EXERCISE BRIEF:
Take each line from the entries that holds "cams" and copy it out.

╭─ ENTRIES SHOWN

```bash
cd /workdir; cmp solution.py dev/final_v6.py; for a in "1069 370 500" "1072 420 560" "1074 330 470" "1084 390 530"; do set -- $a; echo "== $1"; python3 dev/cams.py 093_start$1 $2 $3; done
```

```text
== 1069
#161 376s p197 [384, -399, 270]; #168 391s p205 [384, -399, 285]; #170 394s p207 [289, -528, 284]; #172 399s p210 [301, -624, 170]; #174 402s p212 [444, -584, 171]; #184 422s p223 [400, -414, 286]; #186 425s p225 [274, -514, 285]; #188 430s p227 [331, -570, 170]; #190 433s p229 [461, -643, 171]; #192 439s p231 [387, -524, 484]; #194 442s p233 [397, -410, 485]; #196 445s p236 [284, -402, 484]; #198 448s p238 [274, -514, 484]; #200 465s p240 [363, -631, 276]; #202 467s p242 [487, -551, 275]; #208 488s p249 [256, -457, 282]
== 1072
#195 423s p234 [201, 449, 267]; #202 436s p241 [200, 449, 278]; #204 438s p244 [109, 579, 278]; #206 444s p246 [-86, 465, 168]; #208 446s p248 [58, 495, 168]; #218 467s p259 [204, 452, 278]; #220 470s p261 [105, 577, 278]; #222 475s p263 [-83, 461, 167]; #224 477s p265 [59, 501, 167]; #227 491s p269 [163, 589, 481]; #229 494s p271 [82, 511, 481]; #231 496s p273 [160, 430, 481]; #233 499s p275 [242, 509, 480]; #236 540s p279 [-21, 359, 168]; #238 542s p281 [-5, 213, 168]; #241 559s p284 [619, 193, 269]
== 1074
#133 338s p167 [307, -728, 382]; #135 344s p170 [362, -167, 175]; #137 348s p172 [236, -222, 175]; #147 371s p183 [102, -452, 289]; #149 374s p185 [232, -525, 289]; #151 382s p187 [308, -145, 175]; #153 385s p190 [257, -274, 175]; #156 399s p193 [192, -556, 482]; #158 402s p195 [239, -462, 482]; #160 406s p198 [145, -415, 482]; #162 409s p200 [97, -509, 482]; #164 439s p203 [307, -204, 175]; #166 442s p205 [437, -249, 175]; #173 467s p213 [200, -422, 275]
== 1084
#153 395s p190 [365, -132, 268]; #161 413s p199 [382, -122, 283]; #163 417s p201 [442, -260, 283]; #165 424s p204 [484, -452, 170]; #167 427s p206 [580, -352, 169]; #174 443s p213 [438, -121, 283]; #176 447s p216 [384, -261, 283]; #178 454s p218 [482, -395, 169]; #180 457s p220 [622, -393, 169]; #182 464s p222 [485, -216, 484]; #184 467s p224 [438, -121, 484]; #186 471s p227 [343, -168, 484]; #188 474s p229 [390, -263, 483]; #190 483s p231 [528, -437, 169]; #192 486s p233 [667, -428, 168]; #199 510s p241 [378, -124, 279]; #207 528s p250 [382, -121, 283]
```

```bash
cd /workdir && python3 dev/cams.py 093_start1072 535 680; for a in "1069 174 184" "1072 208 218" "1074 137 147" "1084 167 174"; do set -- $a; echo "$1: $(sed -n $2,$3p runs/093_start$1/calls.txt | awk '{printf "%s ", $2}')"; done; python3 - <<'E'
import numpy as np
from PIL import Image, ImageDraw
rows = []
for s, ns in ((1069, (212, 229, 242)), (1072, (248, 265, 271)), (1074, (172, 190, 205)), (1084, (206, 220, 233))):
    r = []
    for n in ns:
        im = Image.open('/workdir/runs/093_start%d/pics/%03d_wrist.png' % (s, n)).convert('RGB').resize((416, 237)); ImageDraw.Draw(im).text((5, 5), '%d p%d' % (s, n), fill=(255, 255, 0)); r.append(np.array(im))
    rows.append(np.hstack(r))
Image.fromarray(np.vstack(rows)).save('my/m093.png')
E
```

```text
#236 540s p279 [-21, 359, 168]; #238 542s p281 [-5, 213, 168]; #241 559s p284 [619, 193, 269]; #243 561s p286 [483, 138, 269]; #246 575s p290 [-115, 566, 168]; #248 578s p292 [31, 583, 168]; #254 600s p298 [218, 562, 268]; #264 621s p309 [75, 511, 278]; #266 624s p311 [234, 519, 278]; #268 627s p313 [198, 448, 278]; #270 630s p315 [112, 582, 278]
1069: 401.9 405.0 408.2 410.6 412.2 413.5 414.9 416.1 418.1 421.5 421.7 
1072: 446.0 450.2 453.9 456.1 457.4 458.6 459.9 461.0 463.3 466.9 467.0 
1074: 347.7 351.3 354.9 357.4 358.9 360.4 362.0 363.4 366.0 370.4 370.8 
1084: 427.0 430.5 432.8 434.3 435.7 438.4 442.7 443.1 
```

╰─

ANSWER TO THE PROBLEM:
cd /workdir; cmp solution.py dev/final_v6.py; for a in "1069 370 500" "1072 420 560" "1074 330 470" "1084 390 530"; do set -- $a; echo "== $1"; python3 dev/cams.py 093_start$1 $2 $3; done
cd /workdir && python3 dev/cams.py 093_start1072 535 680; for a in "1069 174 184" "1072 208 218" "1074 137 147" "1084 167 174"; do set -- $a; echo "$1: $(sed -n $2,$3p runs/093_start$1/calls.txt | awk '{printf "%s ", $2}')"; done; python3 - <<'E'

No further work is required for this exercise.